I ended up staying in Kaş for three nights, all thanks to the warmth of the guest group that made the newly arrived heat wave seem chilly by comparison. The long morning breakfasts and the collective dinner cooking in the evening were highlights, along with chilling in the cushions in between refreshing swims. Despite that we were in the tourist hotspot of Turkey, we somehow made the experience, borrowing the accurate description by Dom, profoundly wholesome. And when I paid doser attention to him, I realised that he was not at all the character I thought.

It was not an overconfident and arrogant man that I saw. There was genuine kindness and generosity, and also something more that I sensed to be a kind of relief. The fake security that my self-absorbed jealousy had assumed was in anyone of ways with people was simply not there. I had many a reasons to appreciate Dominic Mappas, including a cake he made for my early birthday celebration, but the finest quality in him I found to be his honesty. There were many insecurities in him and he did not hide them. I would not liken their characters in general, but I find it worth to repeat the thoughts of Jon Snow when he speaks of his friend Samwell Tarly in A Song of Ice and Fire.

“The world was full of cravens who pretended to be heroes; it took a queer sort of courage to admit to cowardice as Samwell Tarly had.”

Dom was as raw as a man can be, which made it abundantly clear that he was also as good as a man can be.
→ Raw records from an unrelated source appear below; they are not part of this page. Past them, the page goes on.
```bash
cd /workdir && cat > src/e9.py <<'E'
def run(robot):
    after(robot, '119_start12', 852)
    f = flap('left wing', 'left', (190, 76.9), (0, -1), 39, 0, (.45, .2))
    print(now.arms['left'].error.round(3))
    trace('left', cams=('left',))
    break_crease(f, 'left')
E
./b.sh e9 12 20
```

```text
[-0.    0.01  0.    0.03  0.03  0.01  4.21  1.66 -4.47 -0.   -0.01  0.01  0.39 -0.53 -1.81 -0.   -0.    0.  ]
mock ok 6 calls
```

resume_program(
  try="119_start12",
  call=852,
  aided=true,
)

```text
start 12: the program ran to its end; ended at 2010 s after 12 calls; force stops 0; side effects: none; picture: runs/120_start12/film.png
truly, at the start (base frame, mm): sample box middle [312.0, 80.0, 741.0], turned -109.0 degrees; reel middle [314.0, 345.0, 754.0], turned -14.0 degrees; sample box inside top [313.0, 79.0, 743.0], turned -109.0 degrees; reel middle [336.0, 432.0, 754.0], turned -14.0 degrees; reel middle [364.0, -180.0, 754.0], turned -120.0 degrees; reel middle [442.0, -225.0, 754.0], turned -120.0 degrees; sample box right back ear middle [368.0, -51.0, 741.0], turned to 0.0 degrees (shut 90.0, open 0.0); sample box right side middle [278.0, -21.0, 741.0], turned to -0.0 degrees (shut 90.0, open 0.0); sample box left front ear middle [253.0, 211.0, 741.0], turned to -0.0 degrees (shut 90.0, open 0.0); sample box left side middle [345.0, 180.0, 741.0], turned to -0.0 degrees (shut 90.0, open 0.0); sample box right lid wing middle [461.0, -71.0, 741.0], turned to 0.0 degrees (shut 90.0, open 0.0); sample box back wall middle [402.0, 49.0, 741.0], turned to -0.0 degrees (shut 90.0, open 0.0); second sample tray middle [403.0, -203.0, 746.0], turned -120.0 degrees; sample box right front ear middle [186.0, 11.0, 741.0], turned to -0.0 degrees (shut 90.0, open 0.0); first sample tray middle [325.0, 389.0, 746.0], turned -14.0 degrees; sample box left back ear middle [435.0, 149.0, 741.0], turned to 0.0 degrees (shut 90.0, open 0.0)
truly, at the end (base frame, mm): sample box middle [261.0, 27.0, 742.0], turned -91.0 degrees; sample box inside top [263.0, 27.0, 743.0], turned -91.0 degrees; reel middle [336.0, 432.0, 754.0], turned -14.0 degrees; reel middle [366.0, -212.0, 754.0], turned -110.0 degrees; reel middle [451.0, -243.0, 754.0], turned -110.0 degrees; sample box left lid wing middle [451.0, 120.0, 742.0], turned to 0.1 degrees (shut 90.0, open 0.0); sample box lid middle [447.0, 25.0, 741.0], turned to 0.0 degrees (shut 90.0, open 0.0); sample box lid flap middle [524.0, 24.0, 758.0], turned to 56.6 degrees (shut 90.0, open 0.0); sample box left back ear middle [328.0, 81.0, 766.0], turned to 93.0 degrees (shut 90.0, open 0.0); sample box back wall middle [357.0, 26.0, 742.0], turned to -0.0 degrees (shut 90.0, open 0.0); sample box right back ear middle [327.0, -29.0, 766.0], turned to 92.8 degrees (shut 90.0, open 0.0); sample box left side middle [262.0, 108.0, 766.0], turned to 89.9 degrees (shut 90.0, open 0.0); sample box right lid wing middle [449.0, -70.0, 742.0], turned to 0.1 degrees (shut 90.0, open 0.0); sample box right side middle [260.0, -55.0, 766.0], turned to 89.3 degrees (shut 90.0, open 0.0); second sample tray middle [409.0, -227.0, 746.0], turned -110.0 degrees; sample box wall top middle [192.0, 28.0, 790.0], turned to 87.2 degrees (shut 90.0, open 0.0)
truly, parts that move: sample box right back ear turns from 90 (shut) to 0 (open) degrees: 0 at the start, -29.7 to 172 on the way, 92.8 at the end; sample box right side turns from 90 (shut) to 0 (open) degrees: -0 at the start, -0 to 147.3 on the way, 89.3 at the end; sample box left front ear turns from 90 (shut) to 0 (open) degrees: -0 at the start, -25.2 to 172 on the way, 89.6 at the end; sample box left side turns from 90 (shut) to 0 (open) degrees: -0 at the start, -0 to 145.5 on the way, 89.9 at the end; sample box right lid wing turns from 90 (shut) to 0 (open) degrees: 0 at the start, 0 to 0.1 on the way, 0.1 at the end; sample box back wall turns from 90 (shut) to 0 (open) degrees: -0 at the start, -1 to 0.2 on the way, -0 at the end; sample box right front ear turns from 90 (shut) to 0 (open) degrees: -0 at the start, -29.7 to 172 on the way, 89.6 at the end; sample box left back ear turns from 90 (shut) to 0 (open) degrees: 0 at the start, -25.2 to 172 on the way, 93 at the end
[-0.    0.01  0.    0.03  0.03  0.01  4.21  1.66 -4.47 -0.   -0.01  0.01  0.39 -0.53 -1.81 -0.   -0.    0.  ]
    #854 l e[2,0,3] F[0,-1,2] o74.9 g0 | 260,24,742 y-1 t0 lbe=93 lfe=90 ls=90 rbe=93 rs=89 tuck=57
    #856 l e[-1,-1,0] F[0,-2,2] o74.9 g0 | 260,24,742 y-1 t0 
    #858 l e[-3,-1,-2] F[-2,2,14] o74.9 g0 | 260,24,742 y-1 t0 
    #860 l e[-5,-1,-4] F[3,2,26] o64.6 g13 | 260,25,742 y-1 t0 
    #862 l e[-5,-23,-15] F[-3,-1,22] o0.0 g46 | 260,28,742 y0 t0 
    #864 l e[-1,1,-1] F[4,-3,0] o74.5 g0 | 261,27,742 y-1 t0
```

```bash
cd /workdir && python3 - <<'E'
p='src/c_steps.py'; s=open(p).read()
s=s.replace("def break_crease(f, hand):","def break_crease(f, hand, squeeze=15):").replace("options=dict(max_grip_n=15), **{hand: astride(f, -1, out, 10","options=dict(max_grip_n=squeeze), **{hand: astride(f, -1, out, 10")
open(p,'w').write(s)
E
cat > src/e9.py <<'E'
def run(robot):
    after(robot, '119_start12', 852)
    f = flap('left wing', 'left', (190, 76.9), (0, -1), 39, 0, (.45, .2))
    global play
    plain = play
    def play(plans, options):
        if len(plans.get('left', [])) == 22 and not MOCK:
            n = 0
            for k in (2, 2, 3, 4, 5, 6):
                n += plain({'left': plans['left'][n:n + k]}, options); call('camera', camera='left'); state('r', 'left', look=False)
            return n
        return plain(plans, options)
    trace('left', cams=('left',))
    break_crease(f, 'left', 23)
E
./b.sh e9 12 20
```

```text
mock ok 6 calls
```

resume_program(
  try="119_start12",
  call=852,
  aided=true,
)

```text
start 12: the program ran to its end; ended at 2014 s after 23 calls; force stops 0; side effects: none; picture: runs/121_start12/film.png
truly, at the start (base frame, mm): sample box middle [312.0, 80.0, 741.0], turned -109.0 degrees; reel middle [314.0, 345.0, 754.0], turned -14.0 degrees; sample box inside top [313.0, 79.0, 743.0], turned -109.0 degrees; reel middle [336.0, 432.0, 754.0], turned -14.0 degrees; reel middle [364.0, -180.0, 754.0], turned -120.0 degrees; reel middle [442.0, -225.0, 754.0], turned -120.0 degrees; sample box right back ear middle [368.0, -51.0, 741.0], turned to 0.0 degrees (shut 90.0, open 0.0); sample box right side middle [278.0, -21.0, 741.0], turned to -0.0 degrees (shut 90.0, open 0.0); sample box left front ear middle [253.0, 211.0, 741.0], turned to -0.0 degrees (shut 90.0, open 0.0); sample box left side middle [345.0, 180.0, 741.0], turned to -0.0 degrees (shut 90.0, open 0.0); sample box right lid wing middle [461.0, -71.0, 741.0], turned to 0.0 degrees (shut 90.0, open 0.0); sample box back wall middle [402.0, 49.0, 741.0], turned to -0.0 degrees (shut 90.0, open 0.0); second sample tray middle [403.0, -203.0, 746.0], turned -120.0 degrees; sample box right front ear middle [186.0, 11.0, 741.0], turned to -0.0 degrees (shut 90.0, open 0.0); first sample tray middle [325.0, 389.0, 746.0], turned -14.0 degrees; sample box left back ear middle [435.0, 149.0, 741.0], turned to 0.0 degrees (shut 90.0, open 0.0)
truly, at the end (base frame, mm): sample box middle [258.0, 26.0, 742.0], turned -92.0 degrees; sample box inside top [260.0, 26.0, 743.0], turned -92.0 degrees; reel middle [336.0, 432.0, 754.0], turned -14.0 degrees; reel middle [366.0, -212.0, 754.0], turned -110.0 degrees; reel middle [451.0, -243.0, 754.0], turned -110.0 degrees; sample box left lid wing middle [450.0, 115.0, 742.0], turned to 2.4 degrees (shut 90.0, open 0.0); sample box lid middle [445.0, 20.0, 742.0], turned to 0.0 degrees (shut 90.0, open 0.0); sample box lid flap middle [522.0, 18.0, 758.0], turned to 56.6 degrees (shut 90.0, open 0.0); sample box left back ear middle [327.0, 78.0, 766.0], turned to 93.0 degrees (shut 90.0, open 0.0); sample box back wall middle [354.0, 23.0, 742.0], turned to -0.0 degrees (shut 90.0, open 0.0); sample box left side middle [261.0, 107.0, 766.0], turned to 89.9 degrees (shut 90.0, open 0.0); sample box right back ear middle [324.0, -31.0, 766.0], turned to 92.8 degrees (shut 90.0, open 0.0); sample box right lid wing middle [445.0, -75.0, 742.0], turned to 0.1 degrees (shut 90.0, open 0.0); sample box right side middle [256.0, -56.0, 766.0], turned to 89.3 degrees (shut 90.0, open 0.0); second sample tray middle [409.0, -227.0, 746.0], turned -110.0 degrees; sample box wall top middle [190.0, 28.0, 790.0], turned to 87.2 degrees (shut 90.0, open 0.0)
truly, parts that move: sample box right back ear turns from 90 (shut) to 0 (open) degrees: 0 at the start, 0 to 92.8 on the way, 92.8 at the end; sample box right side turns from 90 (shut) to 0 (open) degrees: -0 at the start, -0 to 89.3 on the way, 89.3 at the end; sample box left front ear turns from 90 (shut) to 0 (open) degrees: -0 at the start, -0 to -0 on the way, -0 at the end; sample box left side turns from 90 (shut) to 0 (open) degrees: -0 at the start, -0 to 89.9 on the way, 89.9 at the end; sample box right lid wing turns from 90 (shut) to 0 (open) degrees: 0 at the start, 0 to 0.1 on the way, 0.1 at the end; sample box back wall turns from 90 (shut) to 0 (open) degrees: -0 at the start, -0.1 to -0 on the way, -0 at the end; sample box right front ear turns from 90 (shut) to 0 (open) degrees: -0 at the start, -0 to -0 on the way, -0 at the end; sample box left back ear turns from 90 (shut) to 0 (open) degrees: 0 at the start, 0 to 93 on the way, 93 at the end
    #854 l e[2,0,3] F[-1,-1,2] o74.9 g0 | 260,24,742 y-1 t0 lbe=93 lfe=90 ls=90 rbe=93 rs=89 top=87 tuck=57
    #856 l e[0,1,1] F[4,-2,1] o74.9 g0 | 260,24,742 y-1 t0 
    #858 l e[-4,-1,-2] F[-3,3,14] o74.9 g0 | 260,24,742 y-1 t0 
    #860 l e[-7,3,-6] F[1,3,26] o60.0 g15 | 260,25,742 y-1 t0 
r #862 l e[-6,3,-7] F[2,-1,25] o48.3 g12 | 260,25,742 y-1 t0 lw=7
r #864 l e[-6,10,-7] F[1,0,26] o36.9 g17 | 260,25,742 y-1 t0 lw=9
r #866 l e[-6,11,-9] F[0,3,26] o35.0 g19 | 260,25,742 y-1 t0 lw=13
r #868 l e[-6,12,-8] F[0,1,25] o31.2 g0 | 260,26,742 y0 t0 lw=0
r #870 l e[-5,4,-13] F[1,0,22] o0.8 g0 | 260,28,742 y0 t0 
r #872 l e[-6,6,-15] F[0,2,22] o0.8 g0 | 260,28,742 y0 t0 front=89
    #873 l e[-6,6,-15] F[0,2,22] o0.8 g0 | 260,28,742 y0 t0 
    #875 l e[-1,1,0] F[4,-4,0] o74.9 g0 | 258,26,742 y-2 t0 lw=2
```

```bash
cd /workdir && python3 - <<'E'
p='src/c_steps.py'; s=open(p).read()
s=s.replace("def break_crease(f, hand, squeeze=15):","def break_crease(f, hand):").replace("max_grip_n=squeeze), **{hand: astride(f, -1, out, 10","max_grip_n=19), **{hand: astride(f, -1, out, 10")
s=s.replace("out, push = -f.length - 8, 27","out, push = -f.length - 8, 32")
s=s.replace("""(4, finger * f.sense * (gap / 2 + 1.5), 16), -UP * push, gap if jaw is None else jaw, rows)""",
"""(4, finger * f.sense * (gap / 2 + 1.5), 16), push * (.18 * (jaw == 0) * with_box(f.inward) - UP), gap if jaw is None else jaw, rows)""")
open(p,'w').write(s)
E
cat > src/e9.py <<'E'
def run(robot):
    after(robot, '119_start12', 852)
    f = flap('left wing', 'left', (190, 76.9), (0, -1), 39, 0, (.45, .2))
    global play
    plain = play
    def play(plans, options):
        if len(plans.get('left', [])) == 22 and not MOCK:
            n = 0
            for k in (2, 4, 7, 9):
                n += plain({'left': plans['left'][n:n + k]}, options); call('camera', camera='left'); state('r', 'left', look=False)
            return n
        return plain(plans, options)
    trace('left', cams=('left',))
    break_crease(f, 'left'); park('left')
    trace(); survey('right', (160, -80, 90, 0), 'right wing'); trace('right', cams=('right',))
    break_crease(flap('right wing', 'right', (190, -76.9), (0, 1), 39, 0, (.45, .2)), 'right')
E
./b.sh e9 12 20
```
Suddenly, it was obvious to me why people were drawn to him, and I felt myself become one of them without minding it one bit. We spoke at length of our respective stages as adults, as travelers and as men, and what challenges came with them.

Aside from the fact that all our paths crossed in this time and place, there were some things that brought us all together, chief of which that we all truly were a bunch of misfits. Rose from French speaking Canada had, between the origins of her parents, her birthplace, her upbringing and her adult life about five different nationalities, but didn't quite fit into any one. Juliana from Colombia had lived in US before her marriage, and now after her divorce she thought to eventually settle in Europe but wasn't quite sure. Olga from Russia had moved to Montenegro when the war started. Anthony from New Zealand, with heritage from east Asia, had traveled for a year with no plan of going back. One way or the other, we all had pulled up the roots that take long to regrow.

But like Greta from Germany, who never planned to linger in Kaş but was now in her third week in the hostel, I believe I speak for all of us when I say that we, then and there, felt some kind of belonging. The relief that Dom radiated, resonated with each of us. If only for a brief moment, far away from the roots we had long left, we were home.